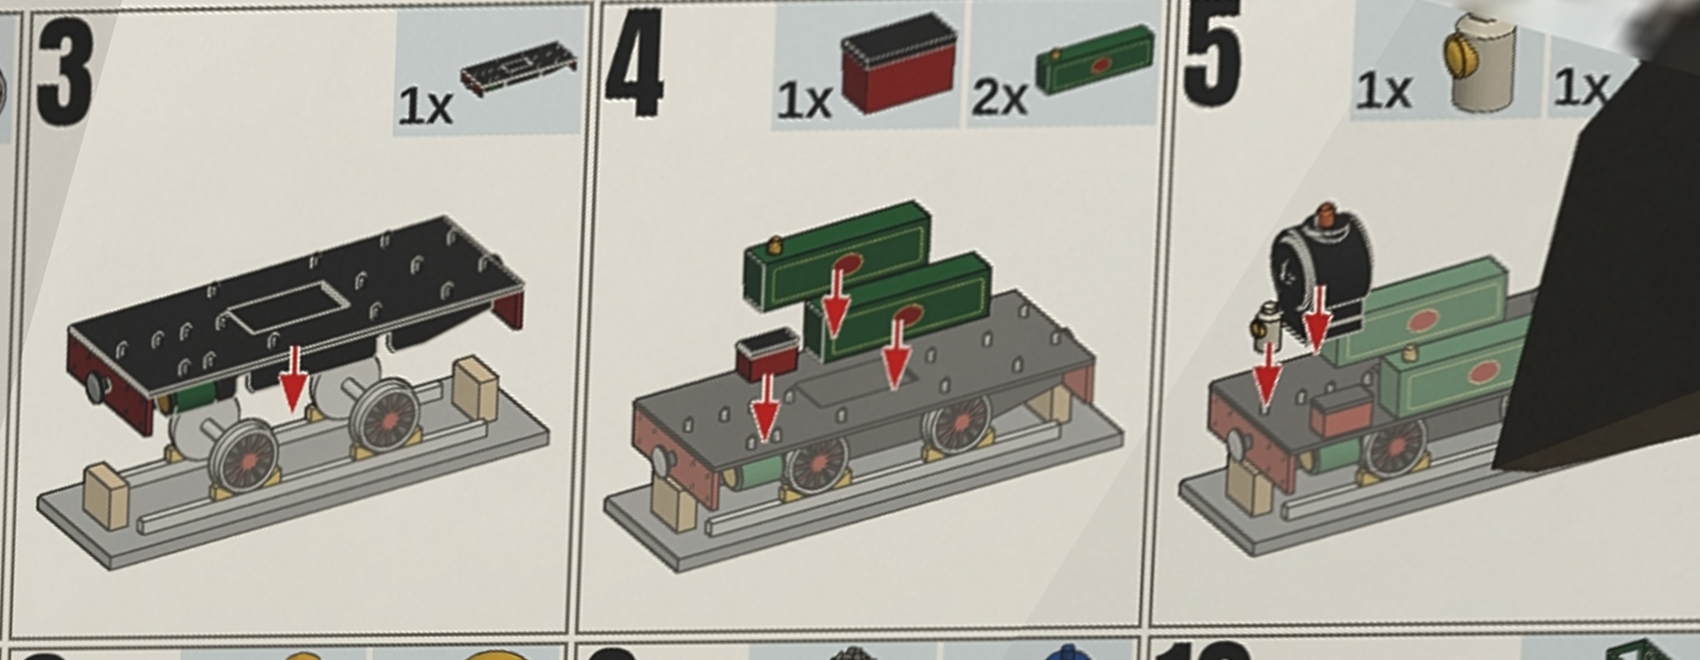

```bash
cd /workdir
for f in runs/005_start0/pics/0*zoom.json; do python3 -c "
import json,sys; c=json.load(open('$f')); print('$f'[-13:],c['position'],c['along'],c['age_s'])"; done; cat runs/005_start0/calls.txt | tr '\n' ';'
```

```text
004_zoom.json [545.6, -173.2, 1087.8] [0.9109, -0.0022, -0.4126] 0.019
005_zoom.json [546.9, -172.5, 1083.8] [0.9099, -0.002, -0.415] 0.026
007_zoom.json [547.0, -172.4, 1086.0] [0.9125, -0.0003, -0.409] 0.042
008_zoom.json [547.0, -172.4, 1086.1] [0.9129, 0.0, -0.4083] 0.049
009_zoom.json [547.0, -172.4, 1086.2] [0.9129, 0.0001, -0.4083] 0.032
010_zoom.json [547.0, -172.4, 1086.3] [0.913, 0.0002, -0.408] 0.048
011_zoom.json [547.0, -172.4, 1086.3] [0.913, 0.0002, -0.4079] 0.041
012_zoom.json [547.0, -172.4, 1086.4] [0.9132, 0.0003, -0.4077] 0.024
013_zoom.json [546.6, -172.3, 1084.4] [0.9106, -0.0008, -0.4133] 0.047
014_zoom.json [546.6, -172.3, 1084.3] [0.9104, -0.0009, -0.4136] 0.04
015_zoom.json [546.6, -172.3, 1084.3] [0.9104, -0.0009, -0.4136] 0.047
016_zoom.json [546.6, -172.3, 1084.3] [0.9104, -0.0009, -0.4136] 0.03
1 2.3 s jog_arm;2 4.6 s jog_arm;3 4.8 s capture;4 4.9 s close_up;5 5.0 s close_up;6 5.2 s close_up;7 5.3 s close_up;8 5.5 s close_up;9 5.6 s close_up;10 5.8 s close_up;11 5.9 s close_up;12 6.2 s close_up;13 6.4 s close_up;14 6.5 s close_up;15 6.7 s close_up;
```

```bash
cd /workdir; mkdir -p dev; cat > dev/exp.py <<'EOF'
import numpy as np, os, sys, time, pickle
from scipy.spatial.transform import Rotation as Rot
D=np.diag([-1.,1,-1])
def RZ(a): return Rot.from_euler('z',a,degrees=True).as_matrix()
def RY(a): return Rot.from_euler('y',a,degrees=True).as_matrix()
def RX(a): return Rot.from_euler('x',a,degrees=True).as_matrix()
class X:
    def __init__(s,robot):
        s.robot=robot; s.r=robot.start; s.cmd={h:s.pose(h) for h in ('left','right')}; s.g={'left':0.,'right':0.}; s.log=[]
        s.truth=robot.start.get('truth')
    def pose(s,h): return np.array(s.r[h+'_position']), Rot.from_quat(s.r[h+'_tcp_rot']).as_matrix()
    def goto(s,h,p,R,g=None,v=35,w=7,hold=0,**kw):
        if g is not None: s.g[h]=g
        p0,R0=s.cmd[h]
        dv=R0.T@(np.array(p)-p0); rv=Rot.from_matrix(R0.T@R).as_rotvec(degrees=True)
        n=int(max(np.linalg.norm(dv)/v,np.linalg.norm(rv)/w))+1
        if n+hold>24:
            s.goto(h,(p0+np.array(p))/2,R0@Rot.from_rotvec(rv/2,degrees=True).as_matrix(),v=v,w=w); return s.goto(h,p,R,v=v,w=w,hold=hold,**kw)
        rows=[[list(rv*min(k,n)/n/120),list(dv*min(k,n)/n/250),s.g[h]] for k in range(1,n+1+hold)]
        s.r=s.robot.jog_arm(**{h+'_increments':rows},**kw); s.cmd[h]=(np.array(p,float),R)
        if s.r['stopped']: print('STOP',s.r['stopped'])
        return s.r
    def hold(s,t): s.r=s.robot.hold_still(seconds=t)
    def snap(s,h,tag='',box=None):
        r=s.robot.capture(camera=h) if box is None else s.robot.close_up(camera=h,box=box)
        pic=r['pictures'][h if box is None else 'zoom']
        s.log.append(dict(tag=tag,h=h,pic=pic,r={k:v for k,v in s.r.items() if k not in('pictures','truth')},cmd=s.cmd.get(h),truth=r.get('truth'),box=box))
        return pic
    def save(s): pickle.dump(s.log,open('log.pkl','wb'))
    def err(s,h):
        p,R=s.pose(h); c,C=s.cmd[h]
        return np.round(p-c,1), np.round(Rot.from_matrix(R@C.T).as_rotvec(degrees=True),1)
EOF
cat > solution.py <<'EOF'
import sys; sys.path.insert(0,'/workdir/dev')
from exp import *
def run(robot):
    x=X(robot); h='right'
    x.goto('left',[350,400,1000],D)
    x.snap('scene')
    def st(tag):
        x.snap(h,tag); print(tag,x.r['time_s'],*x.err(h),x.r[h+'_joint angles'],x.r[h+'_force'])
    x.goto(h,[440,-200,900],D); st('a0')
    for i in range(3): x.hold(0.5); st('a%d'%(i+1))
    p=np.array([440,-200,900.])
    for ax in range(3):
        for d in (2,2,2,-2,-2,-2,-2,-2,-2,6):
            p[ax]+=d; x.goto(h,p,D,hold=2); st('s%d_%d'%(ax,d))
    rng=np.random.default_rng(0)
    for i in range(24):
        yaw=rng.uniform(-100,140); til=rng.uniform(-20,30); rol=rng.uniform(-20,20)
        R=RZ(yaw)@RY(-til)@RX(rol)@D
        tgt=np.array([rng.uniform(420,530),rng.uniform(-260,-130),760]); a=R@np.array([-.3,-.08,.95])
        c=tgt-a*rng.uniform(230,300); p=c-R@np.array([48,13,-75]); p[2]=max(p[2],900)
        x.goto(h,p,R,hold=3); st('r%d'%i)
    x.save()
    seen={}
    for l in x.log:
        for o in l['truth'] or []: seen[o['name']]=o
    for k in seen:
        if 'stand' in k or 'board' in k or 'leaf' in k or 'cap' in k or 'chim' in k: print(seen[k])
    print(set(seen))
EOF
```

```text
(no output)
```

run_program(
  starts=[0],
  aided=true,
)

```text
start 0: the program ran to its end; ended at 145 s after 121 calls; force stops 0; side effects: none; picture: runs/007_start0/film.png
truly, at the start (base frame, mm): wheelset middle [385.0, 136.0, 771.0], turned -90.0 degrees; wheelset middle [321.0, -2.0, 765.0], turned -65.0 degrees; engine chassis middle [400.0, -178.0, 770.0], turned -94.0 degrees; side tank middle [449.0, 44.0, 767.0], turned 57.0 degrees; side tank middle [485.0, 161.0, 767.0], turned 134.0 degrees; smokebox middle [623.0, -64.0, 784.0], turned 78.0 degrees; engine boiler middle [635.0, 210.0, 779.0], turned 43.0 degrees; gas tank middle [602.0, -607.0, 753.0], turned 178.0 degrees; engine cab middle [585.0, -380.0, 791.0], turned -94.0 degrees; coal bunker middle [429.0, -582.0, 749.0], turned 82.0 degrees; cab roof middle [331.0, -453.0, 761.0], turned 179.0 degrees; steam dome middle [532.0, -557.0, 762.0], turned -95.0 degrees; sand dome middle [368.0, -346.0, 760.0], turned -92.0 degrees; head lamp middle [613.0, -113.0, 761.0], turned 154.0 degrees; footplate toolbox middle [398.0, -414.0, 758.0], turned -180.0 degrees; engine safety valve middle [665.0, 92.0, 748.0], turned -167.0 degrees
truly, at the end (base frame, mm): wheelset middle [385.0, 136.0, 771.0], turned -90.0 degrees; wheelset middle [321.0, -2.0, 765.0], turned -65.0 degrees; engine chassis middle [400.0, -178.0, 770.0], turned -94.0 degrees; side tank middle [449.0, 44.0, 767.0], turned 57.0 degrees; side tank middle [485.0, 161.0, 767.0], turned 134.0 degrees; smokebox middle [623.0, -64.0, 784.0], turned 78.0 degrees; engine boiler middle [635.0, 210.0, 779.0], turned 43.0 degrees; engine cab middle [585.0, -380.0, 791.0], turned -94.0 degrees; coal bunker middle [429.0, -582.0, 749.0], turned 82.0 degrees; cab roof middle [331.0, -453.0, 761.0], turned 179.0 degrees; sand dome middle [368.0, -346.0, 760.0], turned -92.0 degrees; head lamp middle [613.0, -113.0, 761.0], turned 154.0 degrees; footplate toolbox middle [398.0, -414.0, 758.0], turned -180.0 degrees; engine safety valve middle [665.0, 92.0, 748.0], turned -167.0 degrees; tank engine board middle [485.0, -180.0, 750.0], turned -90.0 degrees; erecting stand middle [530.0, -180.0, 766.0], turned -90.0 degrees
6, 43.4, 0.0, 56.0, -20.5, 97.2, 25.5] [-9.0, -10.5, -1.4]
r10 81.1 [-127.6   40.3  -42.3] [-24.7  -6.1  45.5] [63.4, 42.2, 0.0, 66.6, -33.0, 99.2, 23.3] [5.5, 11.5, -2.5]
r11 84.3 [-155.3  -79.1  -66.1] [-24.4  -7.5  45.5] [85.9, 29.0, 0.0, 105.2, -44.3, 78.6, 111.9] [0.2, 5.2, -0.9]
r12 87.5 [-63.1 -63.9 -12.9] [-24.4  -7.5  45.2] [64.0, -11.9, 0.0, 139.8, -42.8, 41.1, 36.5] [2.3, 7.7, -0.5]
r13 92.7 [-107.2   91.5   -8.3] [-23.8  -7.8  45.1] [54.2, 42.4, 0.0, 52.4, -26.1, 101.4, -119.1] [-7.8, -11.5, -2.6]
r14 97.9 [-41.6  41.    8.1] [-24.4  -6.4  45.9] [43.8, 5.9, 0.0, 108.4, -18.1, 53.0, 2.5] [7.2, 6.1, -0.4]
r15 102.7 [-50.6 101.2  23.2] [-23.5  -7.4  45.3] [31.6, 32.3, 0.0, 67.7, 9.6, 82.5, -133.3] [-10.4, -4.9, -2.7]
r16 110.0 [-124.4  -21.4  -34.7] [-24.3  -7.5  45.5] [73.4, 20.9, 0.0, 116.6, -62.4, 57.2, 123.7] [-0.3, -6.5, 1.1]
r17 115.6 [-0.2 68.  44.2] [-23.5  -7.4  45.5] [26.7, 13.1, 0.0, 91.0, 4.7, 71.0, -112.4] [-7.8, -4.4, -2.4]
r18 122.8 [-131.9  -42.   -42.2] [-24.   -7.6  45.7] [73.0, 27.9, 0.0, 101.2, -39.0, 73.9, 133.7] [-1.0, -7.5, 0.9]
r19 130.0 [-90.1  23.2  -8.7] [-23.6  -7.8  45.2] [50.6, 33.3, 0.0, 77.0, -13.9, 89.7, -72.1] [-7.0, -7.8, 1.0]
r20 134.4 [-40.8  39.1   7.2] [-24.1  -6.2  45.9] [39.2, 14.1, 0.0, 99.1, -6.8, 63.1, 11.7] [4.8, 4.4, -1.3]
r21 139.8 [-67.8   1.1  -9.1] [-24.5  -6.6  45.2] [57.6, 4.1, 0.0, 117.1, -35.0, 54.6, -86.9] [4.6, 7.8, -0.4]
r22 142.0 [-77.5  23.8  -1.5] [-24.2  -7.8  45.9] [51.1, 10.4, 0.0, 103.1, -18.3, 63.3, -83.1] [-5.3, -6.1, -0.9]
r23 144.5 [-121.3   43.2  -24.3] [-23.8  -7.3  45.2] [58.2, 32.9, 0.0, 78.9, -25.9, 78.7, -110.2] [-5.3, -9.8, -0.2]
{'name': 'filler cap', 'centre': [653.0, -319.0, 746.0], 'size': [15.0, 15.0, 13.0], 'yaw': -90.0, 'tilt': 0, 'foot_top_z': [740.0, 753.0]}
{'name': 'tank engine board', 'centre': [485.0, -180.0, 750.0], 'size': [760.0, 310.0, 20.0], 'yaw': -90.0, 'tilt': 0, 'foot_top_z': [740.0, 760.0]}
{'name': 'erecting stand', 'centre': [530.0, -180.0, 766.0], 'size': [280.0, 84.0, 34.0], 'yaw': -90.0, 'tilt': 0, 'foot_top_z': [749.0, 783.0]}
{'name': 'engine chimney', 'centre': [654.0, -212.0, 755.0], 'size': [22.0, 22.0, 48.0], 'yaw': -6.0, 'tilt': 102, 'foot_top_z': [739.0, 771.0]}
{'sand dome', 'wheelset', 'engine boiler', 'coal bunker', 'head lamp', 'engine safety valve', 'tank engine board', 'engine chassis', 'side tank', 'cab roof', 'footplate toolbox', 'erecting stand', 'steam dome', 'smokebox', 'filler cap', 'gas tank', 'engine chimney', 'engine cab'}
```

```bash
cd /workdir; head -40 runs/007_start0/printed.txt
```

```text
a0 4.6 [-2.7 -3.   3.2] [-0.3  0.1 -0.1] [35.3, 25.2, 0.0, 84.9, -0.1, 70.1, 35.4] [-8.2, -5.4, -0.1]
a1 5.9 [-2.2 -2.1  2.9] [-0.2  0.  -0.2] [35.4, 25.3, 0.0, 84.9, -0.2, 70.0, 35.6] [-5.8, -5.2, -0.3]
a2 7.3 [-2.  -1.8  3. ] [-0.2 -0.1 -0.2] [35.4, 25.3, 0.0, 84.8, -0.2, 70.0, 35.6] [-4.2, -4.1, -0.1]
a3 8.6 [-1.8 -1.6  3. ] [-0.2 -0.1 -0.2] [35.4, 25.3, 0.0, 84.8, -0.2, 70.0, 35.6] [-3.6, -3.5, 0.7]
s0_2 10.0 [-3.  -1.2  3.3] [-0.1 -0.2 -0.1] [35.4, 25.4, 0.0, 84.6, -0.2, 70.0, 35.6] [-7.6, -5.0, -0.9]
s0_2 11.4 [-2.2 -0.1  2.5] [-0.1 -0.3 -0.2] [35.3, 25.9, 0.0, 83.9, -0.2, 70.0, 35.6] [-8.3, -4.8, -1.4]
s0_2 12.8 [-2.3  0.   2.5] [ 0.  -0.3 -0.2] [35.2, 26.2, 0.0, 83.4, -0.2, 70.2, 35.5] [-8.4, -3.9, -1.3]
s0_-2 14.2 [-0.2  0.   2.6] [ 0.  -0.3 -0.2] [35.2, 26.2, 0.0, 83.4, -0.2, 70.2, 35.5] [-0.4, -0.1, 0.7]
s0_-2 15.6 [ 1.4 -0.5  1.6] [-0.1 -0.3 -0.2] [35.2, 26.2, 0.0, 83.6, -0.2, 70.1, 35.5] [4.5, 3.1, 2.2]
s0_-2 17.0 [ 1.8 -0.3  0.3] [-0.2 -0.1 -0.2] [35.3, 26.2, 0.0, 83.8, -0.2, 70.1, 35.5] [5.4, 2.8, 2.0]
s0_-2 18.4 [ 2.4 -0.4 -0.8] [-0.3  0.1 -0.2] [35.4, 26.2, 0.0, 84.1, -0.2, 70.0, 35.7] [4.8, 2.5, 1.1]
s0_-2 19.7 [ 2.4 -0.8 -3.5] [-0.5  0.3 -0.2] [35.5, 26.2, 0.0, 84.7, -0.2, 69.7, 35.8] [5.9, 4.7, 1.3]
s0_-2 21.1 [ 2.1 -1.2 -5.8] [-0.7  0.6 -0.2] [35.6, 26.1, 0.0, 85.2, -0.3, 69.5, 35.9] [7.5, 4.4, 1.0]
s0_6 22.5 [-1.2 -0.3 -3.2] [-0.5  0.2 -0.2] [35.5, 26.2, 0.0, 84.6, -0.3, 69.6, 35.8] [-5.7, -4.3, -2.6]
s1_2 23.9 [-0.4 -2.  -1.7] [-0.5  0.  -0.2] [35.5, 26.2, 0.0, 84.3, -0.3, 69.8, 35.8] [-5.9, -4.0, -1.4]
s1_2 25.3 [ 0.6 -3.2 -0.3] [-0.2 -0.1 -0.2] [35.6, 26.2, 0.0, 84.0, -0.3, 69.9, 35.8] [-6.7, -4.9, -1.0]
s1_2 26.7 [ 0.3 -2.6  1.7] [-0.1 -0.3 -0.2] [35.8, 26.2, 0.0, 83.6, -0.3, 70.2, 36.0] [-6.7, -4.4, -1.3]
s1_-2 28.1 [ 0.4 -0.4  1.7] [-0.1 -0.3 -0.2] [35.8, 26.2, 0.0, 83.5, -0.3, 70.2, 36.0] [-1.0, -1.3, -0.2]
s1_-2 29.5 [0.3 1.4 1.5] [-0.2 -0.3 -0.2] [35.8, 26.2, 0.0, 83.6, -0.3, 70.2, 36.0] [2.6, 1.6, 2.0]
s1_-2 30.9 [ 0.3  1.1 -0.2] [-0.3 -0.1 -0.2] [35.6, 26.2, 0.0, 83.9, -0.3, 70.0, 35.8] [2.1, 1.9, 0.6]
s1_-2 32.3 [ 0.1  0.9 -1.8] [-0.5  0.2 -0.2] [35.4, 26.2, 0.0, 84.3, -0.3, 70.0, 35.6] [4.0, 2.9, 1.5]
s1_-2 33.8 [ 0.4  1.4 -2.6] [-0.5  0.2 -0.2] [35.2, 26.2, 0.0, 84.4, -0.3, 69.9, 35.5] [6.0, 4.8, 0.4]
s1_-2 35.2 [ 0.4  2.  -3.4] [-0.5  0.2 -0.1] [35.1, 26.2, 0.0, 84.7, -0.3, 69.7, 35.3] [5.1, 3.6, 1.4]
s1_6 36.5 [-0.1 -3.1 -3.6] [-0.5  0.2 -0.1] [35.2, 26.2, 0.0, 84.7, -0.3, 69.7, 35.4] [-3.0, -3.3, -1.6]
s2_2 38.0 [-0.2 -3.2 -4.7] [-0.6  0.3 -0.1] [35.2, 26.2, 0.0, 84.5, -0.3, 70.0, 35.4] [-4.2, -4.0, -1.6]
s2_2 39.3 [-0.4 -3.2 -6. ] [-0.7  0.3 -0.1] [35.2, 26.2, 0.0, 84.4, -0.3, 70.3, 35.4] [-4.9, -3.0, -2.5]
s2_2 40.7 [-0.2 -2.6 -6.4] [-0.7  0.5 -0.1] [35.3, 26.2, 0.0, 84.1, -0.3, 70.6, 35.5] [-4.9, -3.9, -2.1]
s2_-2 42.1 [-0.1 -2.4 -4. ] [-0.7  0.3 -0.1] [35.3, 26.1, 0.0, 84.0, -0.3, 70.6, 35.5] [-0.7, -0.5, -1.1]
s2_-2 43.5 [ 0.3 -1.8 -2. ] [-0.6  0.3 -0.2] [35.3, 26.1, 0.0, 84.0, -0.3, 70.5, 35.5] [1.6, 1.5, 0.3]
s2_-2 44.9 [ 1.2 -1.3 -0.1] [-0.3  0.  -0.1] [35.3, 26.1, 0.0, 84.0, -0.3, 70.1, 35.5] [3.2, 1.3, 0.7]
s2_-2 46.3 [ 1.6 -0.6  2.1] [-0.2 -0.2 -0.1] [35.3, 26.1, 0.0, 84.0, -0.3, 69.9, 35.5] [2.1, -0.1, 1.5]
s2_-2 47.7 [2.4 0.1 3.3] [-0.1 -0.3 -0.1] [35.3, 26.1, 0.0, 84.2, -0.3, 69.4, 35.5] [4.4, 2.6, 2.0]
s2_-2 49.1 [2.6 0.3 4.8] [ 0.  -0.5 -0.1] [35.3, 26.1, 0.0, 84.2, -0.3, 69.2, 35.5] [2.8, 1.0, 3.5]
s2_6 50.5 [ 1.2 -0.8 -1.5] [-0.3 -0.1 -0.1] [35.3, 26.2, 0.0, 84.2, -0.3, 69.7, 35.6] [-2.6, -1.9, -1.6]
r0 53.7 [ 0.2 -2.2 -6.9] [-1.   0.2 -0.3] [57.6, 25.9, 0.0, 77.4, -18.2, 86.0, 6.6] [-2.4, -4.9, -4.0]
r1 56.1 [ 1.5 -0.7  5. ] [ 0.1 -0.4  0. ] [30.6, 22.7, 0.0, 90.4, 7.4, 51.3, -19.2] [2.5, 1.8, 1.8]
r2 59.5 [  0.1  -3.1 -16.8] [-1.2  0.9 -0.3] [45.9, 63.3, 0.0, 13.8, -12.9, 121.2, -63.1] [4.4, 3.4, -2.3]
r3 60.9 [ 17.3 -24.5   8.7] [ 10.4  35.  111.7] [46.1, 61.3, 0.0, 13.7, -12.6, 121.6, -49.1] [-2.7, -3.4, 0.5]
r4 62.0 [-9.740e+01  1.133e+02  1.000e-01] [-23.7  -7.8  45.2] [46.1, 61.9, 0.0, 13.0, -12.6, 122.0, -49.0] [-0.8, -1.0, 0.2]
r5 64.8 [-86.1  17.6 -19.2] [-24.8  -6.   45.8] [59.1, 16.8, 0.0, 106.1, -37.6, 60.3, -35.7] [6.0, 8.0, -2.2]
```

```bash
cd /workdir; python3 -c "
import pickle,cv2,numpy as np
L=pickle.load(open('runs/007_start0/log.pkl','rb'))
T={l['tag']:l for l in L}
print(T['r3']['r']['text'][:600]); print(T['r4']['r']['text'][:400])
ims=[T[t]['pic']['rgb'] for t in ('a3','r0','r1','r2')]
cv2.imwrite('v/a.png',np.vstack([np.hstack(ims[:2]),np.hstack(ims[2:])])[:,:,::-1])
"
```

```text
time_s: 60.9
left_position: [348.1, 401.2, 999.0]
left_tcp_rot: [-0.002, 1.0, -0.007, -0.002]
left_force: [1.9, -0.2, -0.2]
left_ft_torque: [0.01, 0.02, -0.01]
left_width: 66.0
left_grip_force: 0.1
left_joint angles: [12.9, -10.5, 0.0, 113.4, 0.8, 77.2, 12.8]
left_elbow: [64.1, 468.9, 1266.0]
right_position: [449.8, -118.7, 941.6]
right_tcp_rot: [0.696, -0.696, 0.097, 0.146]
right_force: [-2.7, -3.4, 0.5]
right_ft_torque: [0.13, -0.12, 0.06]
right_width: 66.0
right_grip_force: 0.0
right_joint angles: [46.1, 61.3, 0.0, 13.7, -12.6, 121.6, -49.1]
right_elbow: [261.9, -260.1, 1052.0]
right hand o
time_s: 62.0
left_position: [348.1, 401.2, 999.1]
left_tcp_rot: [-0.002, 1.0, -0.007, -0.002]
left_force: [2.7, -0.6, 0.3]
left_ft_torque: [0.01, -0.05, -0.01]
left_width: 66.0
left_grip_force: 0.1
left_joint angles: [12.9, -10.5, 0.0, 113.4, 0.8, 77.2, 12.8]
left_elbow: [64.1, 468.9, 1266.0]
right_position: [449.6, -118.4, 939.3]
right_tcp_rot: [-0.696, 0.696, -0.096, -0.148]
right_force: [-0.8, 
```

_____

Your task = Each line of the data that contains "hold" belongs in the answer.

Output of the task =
    def goto(s,h,p,R,g=None,v=35,w=7,hold=0,**kw):
        if n+hold>24:
            s.goto(h,(p0+np.array(p))/2,R0@Rot.from_rotvec(rv/2,degrees=True).as_matrix(),v=v,w=w); return s.goto(h,p,R,v=v,w=w,hold=hold,**kw)
        rows=[[list(rv*min(k,n)/n/120),list(dv*min(k,n)/n/250),s.g[h]] for k in range(1,n+1+hold)]
    def hold(s,t): s.r=s.robot.hold_still(seconds=t)
    for i in range(3): x.hold(0.5); st('a%d'%(i+1))
            p[ax]+=d; x.goto(h,p,D,hold=2); st('s%d_%d'%(ax,d))
        x.goto(h,p,R,hold=3); st('r%d'%i)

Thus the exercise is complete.